Кареглазый Саша снова ловил себя на этом. Рыжие волосы, рассыпанные по подушке. Голубые глаза, глубокие, как озера в июне. И эти веснушки – мелкие, золотистые, будто прикосновения солнца.
Прошли месяцы, а её образ въелся в сознание, как старая татуировка. Особенно когда на душе скребут кошки. Тогда он до боли четко представлял, как она обнимает его, прижимает голову к своему плечу, и весь этот тяжелый мир – уходит. Просто уходит. Остается только тепло и тишина.
Но знал Саша и другое. Знание это было горьким и острым. Настя сейчас с Максом. И Максим... Максим был его жутковатым отражением. Тот же разрез глаз, похожие черты лица, даже в манере говорить и смеяться было что-то неуловимо знакомое, его. Как будто Настя нашла в каталоге "Саша", но заказала чуть другую модель.
И самое страшное – Саша знал: стоит ему протянуть руку, сказать слово – и Настя вернется. Он читал это в ее редких, украдкой брошенных взглядах. Она сама признавалась подруге, которую Саша случайно подслушал: "Макс... он так похож на Сашу. Иногда кажется, будто ничего и не изменилось. Как будто вернулась старая любовь. Поэтому я с ним и остаюсь..."
Эти слова жгли. Настя цеплялась не за Максима, а за тень. За эхо Сашиного смеха, за подобие его жестов. Она жила в суррогате прошлого, а он, настоящий, стоял в стороне, наблюдая за этой пародией на их былые чувства.

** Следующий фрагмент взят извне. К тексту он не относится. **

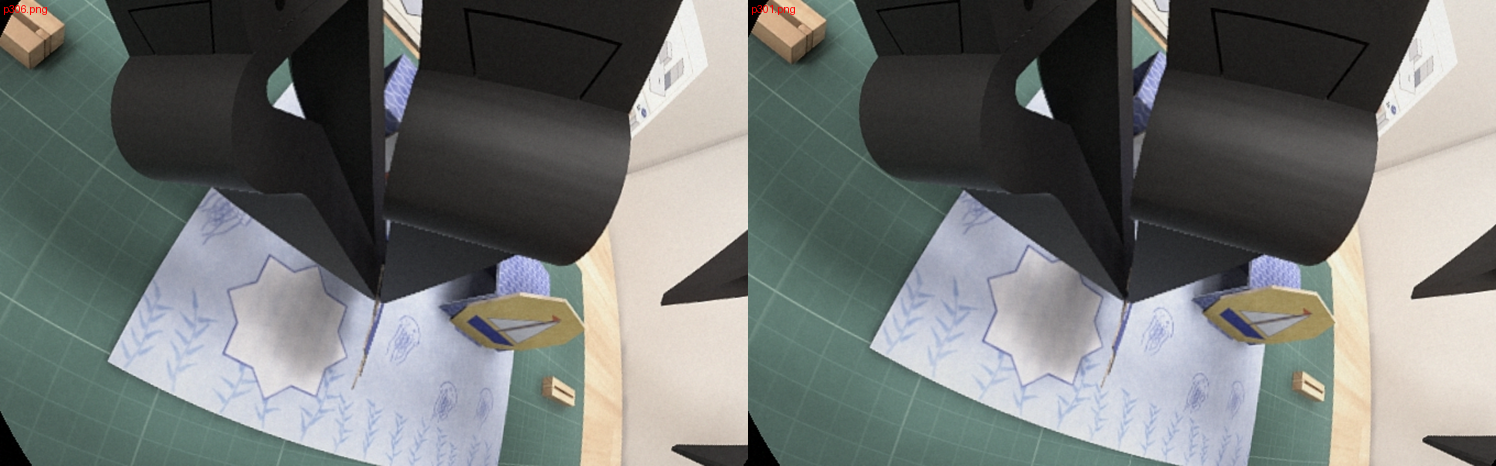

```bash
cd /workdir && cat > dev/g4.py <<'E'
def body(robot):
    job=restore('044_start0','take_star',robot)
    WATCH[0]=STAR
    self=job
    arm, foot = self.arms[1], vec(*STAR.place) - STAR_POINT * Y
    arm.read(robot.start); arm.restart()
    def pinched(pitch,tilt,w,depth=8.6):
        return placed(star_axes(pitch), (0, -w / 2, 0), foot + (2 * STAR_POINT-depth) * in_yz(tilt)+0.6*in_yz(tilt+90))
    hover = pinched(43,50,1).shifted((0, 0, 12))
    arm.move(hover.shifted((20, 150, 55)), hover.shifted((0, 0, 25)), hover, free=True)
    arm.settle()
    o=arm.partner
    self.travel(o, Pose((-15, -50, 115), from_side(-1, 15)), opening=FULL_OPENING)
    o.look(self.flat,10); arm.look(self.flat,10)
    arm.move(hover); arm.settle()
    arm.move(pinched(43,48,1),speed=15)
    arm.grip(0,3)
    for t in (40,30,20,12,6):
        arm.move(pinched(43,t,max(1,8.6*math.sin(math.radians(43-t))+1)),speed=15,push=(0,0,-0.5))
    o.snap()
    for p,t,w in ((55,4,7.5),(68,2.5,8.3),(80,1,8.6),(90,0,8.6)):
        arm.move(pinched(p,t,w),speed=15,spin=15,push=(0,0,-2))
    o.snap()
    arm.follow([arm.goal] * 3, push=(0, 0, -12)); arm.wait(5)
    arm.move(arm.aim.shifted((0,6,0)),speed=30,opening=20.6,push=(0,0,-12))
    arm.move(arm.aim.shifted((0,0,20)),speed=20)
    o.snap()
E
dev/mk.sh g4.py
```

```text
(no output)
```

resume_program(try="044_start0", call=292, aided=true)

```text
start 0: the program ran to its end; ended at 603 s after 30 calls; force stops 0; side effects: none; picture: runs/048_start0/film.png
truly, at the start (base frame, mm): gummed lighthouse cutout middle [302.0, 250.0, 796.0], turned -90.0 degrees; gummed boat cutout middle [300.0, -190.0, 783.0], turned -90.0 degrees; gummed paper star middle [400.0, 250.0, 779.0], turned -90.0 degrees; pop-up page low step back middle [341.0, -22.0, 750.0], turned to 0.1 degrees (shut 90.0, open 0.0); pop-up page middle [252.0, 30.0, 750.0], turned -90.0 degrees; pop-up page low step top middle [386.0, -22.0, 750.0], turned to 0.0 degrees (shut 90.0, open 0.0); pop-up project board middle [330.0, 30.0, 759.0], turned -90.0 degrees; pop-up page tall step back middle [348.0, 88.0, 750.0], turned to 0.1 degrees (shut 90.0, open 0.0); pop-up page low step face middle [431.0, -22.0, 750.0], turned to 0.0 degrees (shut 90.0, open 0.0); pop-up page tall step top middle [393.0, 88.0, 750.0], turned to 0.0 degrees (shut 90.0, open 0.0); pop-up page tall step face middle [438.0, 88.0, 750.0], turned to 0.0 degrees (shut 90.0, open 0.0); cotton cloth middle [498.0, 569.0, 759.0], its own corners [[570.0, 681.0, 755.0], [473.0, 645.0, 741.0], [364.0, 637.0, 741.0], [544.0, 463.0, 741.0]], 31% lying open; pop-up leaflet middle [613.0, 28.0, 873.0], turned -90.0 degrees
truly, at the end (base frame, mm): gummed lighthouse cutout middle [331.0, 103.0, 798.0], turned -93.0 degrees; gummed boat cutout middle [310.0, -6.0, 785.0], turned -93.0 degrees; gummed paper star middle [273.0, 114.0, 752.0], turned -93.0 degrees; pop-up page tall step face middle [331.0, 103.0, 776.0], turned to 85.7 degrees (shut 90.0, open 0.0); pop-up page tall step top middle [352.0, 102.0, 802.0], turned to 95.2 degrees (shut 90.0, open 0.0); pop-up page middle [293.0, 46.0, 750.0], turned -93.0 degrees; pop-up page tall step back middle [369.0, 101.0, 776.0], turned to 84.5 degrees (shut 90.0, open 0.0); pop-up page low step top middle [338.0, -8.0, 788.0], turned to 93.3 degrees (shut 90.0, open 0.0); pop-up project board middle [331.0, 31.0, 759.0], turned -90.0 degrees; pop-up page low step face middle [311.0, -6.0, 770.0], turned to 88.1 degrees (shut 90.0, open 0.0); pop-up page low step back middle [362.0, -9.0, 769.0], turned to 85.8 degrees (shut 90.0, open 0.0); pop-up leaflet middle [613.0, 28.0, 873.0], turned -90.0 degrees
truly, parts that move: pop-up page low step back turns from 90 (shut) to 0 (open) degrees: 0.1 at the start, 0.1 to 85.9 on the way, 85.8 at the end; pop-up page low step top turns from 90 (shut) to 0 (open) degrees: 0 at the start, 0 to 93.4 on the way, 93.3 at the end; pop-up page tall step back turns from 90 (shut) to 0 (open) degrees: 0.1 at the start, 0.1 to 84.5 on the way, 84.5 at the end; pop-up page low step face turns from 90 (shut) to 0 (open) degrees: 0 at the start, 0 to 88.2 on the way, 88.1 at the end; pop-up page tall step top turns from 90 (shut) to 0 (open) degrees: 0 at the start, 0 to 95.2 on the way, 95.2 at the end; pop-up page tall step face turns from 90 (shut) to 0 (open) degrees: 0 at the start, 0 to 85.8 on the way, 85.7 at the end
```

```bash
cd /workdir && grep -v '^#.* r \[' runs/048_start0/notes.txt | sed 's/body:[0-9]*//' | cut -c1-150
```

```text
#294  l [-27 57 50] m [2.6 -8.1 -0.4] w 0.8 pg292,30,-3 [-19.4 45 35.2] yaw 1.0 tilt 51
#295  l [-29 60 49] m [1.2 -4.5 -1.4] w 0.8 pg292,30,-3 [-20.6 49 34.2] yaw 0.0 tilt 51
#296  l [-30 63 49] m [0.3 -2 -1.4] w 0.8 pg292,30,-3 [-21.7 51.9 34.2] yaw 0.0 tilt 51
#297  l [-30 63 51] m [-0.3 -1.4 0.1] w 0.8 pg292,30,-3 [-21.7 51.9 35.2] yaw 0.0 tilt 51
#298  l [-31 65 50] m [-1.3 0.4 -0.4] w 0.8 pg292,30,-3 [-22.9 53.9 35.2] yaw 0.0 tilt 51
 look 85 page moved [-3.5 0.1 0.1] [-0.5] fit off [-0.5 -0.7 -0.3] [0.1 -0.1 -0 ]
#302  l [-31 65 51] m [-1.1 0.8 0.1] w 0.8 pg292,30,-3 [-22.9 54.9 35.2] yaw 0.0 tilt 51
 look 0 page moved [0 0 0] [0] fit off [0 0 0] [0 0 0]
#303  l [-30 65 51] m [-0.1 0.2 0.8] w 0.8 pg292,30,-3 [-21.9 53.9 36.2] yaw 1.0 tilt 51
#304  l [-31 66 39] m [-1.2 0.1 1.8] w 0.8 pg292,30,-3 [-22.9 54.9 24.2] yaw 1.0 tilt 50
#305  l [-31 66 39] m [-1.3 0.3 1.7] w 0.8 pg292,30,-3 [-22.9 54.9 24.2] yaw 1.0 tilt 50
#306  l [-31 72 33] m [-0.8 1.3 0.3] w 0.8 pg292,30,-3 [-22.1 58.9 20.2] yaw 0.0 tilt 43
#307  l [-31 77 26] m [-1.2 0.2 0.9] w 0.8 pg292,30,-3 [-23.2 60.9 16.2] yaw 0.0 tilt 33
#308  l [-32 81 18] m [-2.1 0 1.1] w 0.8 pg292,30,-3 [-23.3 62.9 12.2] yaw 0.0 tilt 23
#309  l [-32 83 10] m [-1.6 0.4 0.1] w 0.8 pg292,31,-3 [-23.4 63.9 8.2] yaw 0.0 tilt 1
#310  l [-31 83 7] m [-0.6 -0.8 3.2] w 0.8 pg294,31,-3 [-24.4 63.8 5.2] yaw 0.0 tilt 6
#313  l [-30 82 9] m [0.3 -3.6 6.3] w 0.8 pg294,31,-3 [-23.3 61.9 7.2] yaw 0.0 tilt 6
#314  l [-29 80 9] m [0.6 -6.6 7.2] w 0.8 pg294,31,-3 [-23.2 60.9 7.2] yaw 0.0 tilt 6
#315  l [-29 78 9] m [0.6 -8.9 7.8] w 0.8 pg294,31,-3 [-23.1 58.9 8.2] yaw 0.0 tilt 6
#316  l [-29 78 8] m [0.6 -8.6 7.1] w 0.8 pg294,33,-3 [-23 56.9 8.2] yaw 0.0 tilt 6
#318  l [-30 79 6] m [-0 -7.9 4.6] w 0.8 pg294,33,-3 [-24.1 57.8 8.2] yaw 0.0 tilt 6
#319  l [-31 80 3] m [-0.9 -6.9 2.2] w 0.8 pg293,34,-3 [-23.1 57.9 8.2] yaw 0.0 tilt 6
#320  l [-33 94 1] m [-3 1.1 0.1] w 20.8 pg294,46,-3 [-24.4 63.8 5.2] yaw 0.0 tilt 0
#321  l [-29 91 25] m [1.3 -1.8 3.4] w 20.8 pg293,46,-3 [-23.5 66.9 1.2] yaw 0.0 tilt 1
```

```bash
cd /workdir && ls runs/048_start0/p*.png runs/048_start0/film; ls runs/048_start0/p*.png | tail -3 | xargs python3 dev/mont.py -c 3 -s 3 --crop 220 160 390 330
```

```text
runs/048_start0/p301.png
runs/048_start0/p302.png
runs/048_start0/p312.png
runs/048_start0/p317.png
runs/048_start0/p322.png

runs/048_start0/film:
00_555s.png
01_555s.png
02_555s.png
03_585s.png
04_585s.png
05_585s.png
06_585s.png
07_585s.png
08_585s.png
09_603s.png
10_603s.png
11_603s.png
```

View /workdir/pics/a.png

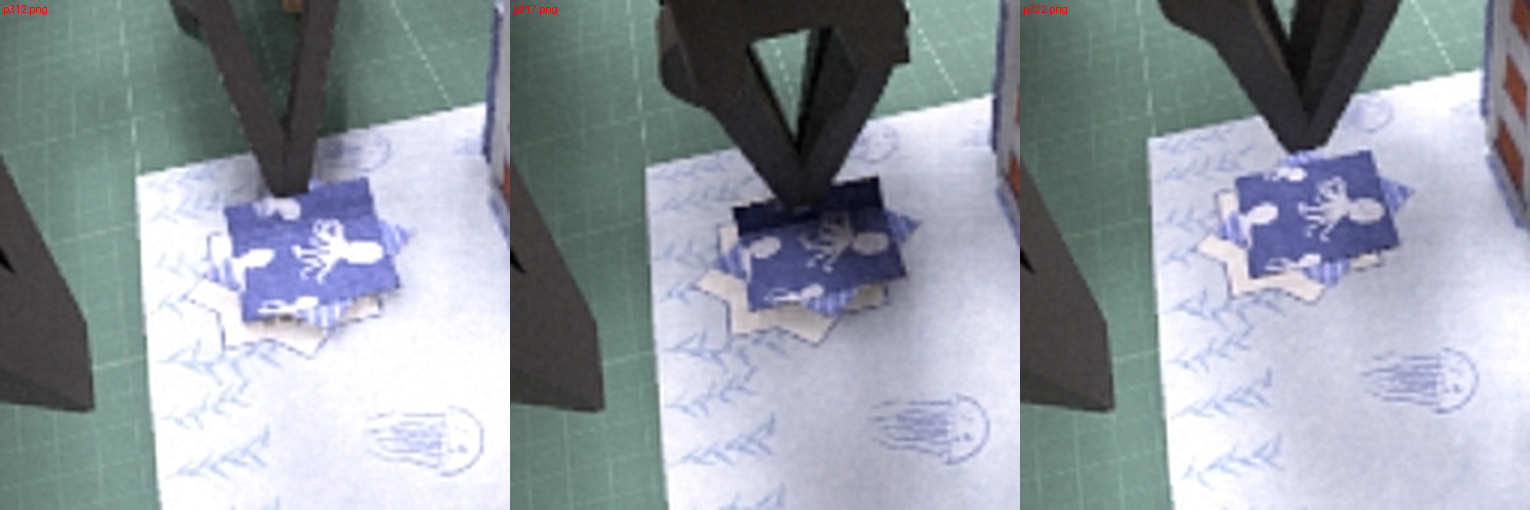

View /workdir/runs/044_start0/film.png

Иногда, когда тоска сжимала горло, он почти чувствовал запах ее духов, почти слышал ее шепот. Рука сама тянулась к телефону... Но он сжимал кулаки. Вернуть ее? Вернуть к себе – значит признать, что она ему нужна лишь как убежище от боли. А вернуть ее к Максу? Это значило снова отдать ее бледной копии самого себя, в этот бесконечный, мучительный цикл подмены.
Он отворачивался от окна, за которым темнел вечер. Рыжие волосы и голубые глаза уплывали в туман воспоминаний. Ему снова было плохо. И снова он хотел только одного – чтобы она обняла его и унесла весь этот мир. Но мир оставался. А Настя... Настя обнимала его отражение.
Он поймал себя на том, что стоит посреди комнаты, сжимая виски пальцами, будто пытаясь физически выдавить её образ из головы. Не помогло. Она оставалась там — навязчивая, прекрасная картинка, которую он сам же и раскрашивал всеми оттенками тоски.
Горькое знание о том, что она вернется по первому зову, было не лекарством, а ядом. Оно парализовало волю. Сделать этот шаг — значит признать свою слабость. Значит, согласиться на роль костыля, на который она будет опираться, пока не научится ходить сама. А потом — снова бросит. Цикл повторится.
Саша подошел к зеркалу в прихожей. Вгляделся в своё отражение — усталые карие глаза, резкие черты, которые Настя когда-то называла «неровными и потому самыми настоящими». А потом представил Макса. Его жутковатую копию. И его осенило: он ненавидел не Макса. Он ненавидел ту версию себя, которую Настя выбрала для замены — более удобную, более послушную, лишенную его острых углов и его боли. Макс был Сашей без трещин. А он, настоящий, был весь из трещин, и сквозь них сейчас вытекала последняя воля.
Рука снова потянулась к телефону. Он взял его в руки, почувствовав холод стекла. Один звонок. Одно сообщение. «Вернись». И все обретет смысл. Боль утихнет, кошки перестанут скрести по душе, мир снова станет теплым и тихим.
Но это будет ложь.
Он резко опустил руку с телефоном и с силой швырнул его на диван. Звук был глухим и беспомощным.
«Нет», — прошептал он в тишину комнаты. Слово сорвалось с губ хрипло, неуверенно, будто он учился говорить заново. «Нет».
Это не было решением. Это был отказ. Отказ участвовать в собственном уничтожении. Отказ быть тенью для собственного призрака.
Он подошел к окну и распахнул его настежь. В комнату ворвался влажный ночной воздух, пахнущий дождем и асфальтом. Он сделал глубокий вдох, и впервые за долгие месяцы этот воздух не резал легкие, а просто наполнял их. Холодный, чужой, но настоящий.
Он не знал, как жить с этой дырой в груди. Не знал, чем её заполнить. Может, ничем. Может, она так и останется — пустым, онемевшим местом, где когда-то жила любовь.
Но теперь это была его дыра. Его боль. Его одинокая, неправильная, но настоящая жизнь.